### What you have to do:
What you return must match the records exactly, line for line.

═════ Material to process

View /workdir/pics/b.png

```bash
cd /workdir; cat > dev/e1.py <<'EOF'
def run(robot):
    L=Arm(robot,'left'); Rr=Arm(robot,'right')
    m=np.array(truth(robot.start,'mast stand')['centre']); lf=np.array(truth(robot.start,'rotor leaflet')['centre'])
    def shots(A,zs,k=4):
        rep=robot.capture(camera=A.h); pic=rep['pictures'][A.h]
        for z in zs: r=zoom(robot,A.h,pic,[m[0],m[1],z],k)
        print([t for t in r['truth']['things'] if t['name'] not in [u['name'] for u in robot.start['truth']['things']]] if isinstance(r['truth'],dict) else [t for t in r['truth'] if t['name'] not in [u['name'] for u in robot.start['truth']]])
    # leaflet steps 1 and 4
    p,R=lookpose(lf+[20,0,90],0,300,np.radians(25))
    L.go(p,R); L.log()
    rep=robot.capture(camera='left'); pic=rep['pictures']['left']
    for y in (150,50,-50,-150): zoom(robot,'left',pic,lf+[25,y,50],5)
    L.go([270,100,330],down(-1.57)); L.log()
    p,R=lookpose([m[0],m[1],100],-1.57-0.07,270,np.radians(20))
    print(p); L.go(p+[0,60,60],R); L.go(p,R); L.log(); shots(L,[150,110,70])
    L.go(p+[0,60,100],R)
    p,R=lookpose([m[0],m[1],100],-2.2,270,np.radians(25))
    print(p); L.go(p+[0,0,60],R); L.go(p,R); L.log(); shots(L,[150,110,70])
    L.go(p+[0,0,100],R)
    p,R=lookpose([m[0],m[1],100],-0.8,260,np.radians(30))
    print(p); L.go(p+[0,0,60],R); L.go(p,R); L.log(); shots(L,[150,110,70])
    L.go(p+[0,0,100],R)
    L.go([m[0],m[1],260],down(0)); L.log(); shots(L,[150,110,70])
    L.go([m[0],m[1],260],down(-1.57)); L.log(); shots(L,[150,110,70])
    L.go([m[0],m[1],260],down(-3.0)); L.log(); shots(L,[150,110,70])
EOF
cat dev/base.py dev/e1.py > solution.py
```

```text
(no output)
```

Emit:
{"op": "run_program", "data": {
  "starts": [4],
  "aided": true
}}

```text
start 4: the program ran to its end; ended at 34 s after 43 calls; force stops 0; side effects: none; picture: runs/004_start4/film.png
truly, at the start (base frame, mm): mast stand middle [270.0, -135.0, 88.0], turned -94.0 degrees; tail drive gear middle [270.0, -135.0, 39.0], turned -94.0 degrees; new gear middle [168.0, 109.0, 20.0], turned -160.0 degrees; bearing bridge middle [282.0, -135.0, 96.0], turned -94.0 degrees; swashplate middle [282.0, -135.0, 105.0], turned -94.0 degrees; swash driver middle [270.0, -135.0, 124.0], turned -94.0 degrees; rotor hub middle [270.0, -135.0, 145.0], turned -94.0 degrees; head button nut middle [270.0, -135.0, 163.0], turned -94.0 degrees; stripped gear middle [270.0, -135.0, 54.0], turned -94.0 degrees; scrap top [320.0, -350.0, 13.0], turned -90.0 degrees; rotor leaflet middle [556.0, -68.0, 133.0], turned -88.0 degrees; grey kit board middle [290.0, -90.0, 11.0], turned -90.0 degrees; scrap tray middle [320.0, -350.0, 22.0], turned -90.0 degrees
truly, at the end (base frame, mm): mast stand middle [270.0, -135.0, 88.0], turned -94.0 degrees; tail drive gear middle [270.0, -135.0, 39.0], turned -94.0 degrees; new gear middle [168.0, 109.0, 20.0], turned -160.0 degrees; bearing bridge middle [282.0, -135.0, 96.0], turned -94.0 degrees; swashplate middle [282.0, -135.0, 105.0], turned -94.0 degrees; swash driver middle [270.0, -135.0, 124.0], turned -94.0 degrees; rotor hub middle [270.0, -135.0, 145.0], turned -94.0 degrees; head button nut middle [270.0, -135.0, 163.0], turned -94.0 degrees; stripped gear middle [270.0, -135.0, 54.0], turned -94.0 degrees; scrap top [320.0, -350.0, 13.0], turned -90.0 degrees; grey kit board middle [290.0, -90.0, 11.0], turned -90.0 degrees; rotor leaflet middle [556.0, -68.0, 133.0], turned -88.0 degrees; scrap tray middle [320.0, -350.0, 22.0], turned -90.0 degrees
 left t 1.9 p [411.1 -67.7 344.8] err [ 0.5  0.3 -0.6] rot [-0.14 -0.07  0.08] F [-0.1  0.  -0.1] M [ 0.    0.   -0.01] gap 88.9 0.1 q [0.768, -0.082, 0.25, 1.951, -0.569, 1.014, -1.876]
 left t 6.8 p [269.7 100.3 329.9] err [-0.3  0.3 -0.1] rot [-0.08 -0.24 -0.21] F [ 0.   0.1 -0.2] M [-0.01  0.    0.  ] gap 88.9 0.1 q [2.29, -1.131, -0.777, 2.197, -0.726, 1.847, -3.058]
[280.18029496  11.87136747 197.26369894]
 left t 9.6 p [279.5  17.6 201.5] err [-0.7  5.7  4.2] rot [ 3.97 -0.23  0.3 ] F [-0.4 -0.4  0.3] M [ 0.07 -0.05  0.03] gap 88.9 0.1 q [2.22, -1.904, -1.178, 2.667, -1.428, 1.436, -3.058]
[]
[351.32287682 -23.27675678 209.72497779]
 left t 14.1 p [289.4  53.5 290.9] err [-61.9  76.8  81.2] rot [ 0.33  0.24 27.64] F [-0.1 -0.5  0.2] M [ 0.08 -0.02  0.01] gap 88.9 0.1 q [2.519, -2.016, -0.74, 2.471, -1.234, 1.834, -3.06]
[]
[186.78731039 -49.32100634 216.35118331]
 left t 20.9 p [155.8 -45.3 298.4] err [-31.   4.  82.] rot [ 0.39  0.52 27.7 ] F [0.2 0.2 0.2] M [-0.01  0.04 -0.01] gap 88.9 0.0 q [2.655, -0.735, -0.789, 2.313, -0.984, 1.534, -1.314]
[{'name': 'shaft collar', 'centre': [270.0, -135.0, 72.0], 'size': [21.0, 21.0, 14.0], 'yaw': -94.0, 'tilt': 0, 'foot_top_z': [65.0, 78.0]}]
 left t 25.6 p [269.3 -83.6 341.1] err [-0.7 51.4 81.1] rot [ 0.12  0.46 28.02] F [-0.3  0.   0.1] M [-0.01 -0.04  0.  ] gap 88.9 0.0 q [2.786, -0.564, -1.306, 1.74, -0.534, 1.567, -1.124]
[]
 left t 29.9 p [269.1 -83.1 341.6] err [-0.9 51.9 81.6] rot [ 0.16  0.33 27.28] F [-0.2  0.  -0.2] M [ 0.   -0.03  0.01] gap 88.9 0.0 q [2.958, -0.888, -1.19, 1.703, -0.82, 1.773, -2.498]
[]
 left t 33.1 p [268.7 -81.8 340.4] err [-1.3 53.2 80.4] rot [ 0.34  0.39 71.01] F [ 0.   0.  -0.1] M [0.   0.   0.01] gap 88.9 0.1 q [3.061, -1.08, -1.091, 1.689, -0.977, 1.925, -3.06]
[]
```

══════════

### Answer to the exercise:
View /workdir/pics/b.png

```bash
cd /workdir; cat > dev/e1.py <<'EOF'
def run(robot):
    L=Arm(robot,'left'); Rr=Arm(robot,'right')
    m=np.array(truth(robot.start,'mast stand')['centre']); lf=np.array(truth(robot.start,'rotor leaflet')['centre'])
    def shots(A,zs,k=4):
        rep=robot.capture(camera=A.h); pic=rep['pictures'][A.h]
        for z in zs: r=zoom(robot,A.h,pic,[m[0],m[1],z],k)
        print([t for t in r['truth']['things'] if t['name'] not in [u['name'] for u in robot.start['truth']['things']]] if isinstance(r['truth'],dict) else [t for t in r['truth'] if t['name'] not in [u['name'] for u in robot.start['truth']]])
    # leaflet steps 1 and 4
    p,R=lookpose(lf+[20,0,90],0,300,np.radians(25))
    L.go(p,R); L.log()
    rep=robot.capture(camera='left'); pic=rep['pictures']['left']
    for y in (150,50,-50,-150): zoom(robot,'left',pic,lf+[25,y,50],5)
    L.go([270,100,330],down(-1.57)); L.log()
    p,R=lookpose([m[0],m[1],100],-1.57-0.07,270,np.radians(20))
    print(p); L.go(p+[0,60,60],R); L.go(p,R); L.log(); shots(L,[150,110,70])
    L.go(p+[0,60,100],R)
    p,R=lookpose([m[0],m[1],100],-2.2,270,np.radians(25))
    print(p); L.go(p+[0,0,60],R); L.go(p,R); L.log(); shots(L,[150,110,70])
    L.go(p+[0,0,100],R)
    p,R=lookpose([m[0],m[1],100],-0.8,260,np.radians(30))
    print(p); L.go(p+[0,0,60],R); L.go(p,R); L.log(); shots(L,[150,110,70])
    L.go(p+[0,0,100],R)
    L.go([m[0],m[1],260],down(0)); L.log(); shots(L,[150,110,70])
    L.go([m[0],m[1],260],down(-1.57)); L.log(); shots(L,[150,110,70])
    L.go([m[0],m[1],260],down(-3.0)); L.log(); shots(L,[150,110,70])
EOF
cat dev/base.py dev/e1.py > solution.py
```

```text
(no output)
```

Emit:
{"op": "run_program", "data": {
  "starts": [4],
  "aided": true
}}

```text
start 4: the program ran to its end; ended at 34 s after 43 calls; force stops 0; side effects: none; picture: runs/004_start4/film.png
truly, at the start (base frame, mm): mast stand middle [270.0, -135.0, 88.0], turned -94.0 degrees; tail drive gear middle [270.0, -135.0, 39.0], turned -94.0 degrees; new gear middle [168.0, 109.0, 20.0], turned -160.0 degrees; bearing bridge middle [282.0, -135.0, 96.0], turned -94.0 degrees; swashplate middle [282.0, -135.0, 105.0], turned -94.0 degrees; swash driver middle [270.0, -135.0, 124.0], turned -94.0 degrees; rotor hub middle [270.0, -135.0, 145.0], turned -94.0 degrees; head button nut middle [270.0, -135.0, 163.0], turned -94.0 degrees; stripped gear middle [270.0, -135.0, 54.0], turned -94.0 degrees; scrap top [320.0, -350.0, 13.0], turned -90.0 degrees; rotor leaflet middle [556.0, -68.0, 133.0], turned -88.0 degrees; grey kit board middle [290.0, -90.0, 11.0], turned -90.0 degrees; scrap tray middle [320.0, -350.0, 22.0], turned -90.0 degrees
truly, at the end (base frame, mm): mast stand middle [270.0, -135.0, 88.0], turned -94.0 degrees; tail drive gear middle [270.0, -135.0, 39.0], turned -94.0 degrees; new gear middle [168.0, 109.0, 20.0], turned -160.0 degrees; bearing bridge middle [282.0, -135.0, 96.0], turned -94.0 degrees; swashplate middle [282.0, -135.0, 105.0], turned -94.0 degrees; swash driver middle [270.0, -135.0, 124.0], turned -94.0 degrees; rotor hub middle [270.0, -135.0, 145.0], turned -94.0 degrees; head button nut middle [270.0, -135.0, 163.0], turned -94.0 degrees; stripped gear middle [270.0, -135.0, 54.0], turned -94.0 degrees; scrap top [320.0, -350.0, 13.0], turned -90.0 degrees; grey kit board middle [290.0, -90.0, 11.0], turned -90.0 degrees; rotor leaflet middle [556.0, -68.0, 133.0], turned -88.0 degrees; scrap tray middle [320.0, -350.0, 22.0], turned -90.0 degrees
 left t 1.9 p [411.1 -67.7 344.8] err [ 0.5  0.3 -0.6] rot [-0.14 -0.07  0.08] F [-0.1  0.  -0.1] M [ 0.    0.   -0.01] gap 88.9 0.1 q [0.768, -0.082, 0.25, 1.951, -0.569, 1.014, -1.876]
 left t 6.8 p [269.7 100.3 329.9] err [-0.3  0.3 -0.1] rot [-0.08 -0.24 -0.21] F [ 0.   0.1 -0.2] M [-0.01  0.    0.  ] gap 88.9 0.1 q [2.29, -1.131, -0.777, 2.197, -0.726, 1.847, -3.058]
[280.18029496  11.87136747 197.26369894]
 left t 9.6 p [279.5  17.6 201.5] err [-0.7  5.7  4.2] rot [ 3.97 -0.23  0.3 ] F [-0.4 -0.4  0.3] M [ 0.07 -0.05  0.03] gap 88.9 0.1 q [2.22, -1.904, -1.178, 2.667, -1.428, 1.436, -3.058]
[]
[351.32287682 -23.27675678 209.72497779]
 left t 14.1 p [289.4  53.5 290.9] err [-61.9  76.8  81.2] rot [ 0.33  0.24 27.64] F [-0.1 -0.5  0.2] M [ 0.08 -0.02  0.01] gap 88.9 0.1 q [2.519, -2.016, -0.74, 2.471, -1.234, 1.834, -3.06]
[]
[186.78731039 -49.32100634 216.35118331]
 left t 20.9 p [155.8 -45.3 298.4] err [-31.   4.  82.] rot [ 0.39  0.52 27.7 ] F [0.2 0.2 0.2] M [-0.01  0.04 -0.01] gap 88.9 0.0 q [2.655, -0.735, -0.789, 2.313, -0.984, 1.534, -1.314]
[{'name': 'shaft collar', 'centre': [270.0, -135.0, 72.0], 'size': [21.0, 21.0, 14.0], 'yaw': -94.0, 'tilt': 0, 'foot_top_z': [65.0, 78.0]}]
 left t 25.6 p [269.3 -83.6 341.1] err [-0.7 51.4 81.1] rot [ 0.12  0.46 28.02] F [-0.3  0.   0.1] M [-0.01 -0.04  0.  ] gap 88.9 0.0 q [2.786, -0.564, -1.306, 1.74, -0.534, 1.567, -1.124]
[]
 left t 29.9 p [269.1 -83.1 341.6] err [-0.9 51.9 81.6] rot [ 0.16  0.33 27.28] F [-0.2  0.  -0.2] M [ 0.   -0.03  0.01] gap 88.9 0.0 q [2.958, -0.888, -1.19, 1.703, -0.82, 1.773, -2.498]
[]
 left t 33.1 p [268.7 -81.8 340.4] err [-1.3 53.2 80.4] rot [ 0.34  0.39 71.01] F [ 0.   0.  -0.1] M [0.   0.   0.01] gap 88.9 0.1 q [3.061, -1.08, -1.091, 1.689, -0.977, 1.925, -3.06]
[]
```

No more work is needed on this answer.